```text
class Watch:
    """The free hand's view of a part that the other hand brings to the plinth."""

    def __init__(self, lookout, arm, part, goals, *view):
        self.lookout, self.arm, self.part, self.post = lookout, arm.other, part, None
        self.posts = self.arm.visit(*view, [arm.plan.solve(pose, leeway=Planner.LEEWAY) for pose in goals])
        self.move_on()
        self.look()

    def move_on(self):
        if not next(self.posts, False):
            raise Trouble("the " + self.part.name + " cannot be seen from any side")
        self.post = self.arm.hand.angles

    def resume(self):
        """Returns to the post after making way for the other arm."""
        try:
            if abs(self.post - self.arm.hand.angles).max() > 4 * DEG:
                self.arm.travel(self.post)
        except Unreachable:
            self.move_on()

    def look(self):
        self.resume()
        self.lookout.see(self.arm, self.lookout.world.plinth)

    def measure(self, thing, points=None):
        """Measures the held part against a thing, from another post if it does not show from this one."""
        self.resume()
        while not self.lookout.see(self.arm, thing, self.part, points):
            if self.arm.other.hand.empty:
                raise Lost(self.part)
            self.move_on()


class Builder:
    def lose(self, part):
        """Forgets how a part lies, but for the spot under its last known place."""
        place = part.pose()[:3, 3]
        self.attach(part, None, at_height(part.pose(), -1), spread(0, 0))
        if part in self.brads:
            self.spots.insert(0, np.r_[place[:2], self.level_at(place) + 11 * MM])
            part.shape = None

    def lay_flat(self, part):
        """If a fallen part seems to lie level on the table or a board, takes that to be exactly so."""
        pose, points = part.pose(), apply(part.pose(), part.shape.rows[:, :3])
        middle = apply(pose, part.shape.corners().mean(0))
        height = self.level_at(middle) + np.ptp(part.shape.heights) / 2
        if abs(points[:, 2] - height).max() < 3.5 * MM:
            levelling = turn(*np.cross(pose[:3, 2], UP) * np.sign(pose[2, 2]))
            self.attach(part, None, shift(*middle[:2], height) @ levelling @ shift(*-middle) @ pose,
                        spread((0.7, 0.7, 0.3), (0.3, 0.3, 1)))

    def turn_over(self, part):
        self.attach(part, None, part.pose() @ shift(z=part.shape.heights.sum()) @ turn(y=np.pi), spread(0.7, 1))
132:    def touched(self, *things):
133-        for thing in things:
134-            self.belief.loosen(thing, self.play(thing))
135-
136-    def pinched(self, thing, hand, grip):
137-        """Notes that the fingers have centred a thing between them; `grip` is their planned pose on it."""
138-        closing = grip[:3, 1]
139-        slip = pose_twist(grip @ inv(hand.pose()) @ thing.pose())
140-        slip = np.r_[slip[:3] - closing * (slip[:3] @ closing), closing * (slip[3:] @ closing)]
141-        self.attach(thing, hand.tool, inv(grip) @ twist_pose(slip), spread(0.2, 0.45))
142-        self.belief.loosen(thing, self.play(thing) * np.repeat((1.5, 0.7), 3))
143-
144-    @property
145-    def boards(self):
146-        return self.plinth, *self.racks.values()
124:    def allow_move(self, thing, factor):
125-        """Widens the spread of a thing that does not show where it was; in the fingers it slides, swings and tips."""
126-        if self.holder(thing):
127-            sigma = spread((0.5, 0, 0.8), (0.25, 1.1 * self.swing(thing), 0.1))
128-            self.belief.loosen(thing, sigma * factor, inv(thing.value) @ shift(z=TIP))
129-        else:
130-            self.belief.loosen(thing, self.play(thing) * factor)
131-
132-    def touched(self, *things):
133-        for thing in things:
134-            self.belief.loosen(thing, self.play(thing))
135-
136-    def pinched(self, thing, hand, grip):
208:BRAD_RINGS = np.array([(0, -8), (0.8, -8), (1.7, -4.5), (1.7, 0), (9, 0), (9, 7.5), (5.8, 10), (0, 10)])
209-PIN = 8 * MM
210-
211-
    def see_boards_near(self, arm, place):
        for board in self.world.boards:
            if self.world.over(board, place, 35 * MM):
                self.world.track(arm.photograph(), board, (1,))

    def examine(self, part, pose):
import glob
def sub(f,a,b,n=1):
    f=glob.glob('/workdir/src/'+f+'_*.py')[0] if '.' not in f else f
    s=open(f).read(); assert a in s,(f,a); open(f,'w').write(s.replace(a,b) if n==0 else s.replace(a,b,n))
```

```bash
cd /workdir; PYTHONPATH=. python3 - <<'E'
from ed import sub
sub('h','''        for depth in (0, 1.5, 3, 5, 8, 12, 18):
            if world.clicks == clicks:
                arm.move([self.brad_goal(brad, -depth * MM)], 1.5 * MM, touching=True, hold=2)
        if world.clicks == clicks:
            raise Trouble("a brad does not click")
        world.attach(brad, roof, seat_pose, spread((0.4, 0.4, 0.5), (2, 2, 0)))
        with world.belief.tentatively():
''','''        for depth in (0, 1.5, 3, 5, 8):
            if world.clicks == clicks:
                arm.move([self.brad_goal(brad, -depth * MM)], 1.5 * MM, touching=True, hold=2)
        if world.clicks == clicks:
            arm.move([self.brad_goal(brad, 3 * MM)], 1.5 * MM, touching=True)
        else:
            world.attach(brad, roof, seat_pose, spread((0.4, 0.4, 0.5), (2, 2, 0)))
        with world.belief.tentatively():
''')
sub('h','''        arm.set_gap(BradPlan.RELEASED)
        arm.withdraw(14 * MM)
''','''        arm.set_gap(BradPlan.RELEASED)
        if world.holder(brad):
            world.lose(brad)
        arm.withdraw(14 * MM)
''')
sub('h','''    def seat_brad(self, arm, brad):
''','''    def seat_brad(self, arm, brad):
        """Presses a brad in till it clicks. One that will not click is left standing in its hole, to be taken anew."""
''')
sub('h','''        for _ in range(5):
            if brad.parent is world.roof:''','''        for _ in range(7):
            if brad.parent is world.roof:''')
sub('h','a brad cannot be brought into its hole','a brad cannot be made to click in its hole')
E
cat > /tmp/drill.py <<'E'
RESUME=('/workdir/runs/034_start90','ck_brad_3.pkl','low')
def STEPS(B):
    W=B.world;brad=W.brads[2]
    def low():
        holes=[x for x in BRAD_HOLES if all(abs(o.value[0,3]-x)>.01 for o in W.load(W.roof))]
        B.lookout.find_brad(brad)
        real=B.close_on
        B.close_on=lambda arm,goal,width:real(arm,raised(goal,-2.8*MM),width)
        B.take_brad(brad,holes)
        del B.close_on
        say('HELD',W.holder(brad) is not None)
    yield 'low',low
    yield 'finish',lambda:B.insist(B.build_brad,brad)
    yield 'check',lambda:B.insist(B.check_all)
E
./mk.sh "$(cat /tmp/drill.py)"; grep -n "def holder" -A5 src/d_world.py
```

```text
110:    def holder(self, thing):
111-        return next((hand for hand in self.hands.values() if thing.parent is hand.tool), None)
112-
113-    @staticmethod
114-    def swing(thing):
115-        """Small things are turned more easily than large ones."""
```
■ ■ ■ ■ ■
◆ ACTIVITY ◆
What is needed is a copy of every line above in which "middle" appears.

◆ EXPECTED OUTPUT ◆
        middle = apply(pose, part.shape.corners().mean(0))
        height = self.level_at(middle) + np.ptp(part.shape.heights) / 2
            self.attach(part, None, shift(*middle[:2], height) @ levelling @ shift(*-middle) @ pose,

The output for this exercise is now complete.